Management of gestational diabetes through dietary modifications and anti-diabetic medications has been shown to decrease the incidence of LGA.[38] The use of metformin to control maternal blood glucose levels has shown to be more effective than using insulin alone in reducing the likelihood of fetal macrosomia.[39] There is a 20% lower chance of having an LGA baby when using metformin to manage diabetes compared to using insulin.[40]

Modifiable risk factors that increase the incidence of LGA births, such as gestational weight gain above recommended BMI guidelines, can be managed with lifestyle modifications, including maintaining a balanced diet and exercising.[41][42] Such interventions can help mothers achieve the recommended gestational weight and lower the incidence of fetal macrosomia in obese and overweight women.[41][42] The World Health Organization also recommends that mothers aim for their recommended BMI prior to conception.[23] In general, obese mothers or women with excessive gestational weight gain may have higher risk of pregnancy complications (ranging from LGA, shoulder dystocia, etc.).[43]
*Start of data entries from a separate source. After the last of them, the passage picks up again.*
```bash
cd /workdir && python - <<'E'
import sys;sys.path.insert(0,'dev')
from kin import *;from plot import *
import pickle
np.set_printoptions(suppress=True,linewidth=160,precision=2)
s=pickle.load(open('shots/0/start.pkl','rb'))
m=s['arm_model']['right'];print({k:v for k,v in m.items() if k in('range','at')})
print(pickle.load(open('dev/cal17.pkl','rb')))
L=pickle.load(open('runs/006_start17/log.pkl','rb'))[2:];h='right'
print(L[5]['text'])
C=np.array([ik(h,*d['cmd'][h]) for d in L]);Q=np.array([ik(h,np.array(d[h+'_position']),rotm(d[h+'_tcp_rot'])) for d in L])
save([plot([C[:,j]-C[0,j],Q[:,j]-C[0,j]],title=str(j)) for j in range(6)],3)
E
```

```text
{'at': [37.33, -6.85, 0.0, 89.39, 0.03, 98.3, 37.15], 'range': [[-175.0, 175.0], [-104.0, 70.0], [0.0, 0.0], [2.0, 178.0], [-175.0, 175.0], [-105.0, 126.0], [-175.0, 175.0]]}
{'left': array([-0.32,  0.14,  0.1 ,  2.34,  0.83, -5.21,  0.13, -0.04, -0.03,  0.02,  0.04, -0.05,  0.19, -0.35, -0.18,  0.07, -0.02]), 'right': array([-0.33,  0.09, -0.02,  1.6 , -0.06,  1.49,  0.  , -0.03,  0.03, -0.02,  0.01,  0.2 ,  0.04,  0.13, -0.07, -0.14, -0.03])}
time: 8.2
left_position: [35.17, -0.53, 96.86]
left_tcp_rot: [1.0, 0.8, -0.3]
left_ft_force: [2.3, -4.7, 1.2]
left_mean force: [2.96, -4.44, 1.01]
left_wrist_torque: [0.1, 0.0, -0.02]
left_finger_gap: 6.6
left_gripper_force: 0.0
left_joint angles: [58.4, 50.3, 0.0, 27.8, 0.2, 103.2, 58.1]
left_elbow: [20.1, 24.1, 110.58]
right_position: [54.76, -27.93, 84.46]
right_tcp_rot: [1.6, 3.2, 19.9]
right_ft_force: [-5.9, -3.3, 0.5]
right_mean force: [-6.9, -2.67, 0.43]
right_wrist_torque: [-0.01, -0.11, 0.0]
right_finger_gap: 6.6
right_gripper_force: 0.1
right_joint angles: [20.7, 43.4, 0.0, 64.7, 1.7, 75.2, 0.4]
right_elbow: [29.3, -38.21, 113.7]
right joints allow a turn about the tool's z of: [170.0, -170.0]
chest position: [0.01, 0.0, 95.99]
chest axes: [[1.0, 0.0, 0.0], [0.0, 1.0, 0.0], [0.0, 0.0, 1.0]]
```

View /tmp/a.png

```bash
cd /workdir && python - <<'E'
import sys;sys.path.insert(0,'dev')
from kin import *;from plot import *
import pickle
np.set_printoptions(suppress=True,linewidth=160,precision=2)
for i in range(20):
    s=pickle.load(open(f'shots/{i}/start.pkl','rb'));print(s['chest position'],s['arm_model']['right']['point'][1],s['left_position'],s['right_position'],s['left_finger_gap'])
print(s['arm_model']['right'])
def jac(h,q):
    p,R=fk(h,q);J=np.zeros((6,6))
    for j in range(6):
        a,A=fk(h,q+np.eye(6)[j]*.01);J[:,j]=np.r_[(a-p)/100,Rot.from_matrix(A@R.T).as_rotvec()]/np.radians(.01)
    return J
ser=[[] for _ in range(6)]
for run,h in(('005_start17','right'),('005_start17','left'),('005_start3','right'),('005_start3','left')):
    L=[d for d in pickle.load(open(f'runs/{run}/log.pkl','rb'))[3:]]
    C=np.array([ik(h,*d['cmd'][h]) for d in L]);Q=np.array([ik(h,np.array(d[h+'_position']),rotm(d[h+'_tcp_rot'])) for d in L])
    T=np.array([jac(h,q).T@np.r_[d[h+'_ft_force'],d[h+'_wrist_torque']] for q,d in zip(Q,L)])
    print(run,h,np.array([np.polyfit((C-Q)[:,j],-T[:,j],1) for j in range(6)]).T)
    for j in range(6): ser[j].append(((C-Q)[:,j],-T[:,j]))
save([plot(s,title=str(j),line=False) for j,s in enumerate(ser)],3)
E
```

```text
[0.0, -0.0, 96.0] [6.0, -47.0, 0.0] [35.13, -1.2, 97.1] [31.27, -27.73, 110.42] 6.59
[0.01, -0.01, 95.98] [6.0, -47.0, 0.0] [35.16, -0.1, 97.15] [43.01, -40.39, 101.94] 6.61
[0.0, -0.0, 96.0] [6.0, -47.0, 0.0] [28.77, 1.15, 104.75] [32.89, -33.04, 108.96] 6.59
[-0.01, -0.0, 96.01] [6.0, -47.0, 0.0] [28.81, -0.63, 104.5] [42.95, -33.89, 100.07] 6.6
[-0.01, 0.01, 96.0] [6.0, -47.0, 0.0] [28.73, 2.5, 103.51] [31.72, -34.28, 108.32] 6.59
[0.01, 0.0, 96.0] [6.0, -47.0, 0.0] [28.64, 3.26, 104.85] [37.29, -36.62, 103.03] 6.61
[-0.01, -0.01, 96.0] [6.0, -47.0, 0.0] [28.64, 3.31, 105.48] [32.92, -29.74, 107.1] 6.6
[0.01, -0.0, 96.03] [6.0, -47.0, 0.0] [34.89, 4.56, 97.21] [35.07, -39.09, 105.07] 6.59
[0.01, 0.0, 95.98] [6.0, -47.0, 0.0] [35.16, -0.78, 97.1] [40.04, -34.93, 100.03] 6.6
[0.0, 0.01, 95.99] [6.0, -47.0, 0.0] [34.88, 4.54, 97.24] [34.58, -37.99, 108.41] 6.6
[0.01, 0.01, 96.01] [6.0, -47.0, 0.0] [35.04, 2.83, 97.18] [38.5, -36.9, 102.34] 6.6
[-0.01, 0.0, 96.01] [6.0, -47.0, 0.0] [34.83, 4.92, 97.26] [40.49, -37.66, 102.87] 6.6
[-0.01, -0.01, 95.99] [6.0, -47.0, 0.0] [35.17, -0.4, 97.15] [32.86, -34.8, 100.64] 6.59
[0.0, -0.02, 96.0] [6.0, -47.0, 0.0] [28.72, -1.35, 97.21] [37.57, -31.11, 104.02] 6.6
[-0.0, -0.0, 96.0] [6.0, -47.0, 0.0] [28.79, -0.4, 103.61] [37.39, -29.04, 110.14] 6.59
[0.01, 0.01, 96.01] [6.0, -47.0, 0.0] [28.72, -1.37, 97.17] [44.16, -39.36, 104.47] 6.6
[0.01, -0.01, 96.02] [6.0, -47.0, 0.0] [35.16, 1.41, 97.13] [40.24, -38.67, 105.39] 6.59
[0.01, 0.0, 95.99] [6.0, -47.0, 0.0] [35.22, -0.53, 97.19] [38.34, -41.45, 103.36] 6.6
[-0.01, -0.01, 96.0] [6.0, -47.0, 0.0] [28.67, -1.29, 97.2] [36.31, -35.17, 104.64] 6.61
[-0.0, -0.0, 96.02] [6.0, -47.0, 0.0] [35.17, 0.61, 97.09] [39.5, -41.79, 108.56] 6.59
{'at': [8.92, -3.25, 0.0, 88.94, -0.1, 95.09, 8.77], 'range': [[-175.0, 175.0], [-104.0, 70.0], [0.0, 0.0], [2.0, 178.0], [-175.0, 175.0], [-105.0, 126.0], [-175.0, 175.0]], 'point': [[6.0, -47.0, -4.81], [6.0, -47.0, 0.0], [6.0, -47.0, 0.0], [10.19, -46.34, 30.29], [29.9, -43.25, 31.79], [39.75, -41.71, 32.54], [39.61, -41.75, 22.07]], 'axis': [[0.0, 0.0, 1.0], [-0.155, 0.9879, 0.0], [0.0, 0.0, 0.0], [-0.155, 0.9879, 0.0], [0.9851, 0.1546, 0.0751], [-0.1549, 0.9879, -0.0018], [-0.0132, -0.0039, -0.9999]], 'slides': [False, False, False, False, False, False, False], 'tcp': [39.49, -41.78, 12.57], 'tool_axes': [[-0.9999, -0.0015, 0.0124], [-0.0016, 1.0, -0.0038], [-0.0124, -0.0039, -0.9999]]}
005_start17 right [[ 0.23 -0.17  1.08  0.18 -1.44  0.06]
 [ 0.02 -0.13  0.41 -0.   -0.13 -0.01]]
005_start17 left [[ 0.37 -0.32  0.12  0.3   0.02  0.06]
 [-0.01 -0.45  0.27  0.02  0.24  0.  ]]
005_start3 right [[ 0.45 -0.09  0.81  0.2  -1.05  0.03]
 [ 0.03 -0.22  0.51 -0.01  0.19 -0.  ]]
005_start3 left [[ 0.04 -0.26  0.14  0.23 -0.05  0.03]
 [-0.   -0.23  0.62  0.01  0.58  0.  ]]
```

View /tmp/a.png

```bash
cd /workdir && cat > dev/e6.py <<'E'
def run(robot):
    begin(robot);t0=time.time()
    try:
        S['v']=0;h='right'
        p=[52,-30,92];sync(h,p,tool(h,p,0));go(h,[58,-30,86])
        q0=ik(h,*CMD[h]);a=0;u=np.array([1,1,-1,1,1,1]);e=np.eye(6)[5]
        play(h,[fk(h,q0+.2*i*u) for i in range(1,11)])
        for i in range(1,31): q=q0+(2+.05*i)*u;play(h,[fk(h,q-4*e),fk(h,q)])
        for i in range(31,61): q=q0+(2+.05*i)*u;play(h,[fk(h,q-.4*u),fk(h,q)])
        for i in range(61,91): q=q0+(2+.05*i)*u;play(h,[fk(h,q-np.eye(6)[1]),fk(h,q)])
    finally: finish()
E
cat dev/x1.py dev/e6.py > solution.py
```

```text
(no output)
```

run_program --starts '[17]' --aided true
In healthy pregnancies without pre-term or post-term health complications, fetal macrosomia has been observed to affect around 12% of newborns.[10] By comparison, women with gestational diabetes are at an increased risk of giving birth to LGA babies, where ~15-45% of neonates may be affected.[10] In 2017, the National Center of Health Statistics found that 7.8% of live-born infants born in the United States meet the definition of macrosomia, where their birth weight surpasses the threshold of 4000 grams (about 8.8 pounds).[10] Women in Europe and the United States tend to have higher pre-term body weight and have increased gestational weight during pregnancy compared to women in east Asia.[44] Thus, women in Europe and the United States, with higher gestational weight gain, tend to have higher associated risk of LGA infants, macrosomia and cesarean.[44] In European countries, the prevalence of births of newborns weighing between 4,000 g and 4,499 g is 8% to 21%, and in Asian countries the prevalence is between 1% and 8%.[45] In general, rates of LGA infants have increased 15-25% in many countries including the United States, Canada, Germany, Denmark, Scotland and more in the past 20–30 years, suggesting an increase in LGA births worldwide.[46]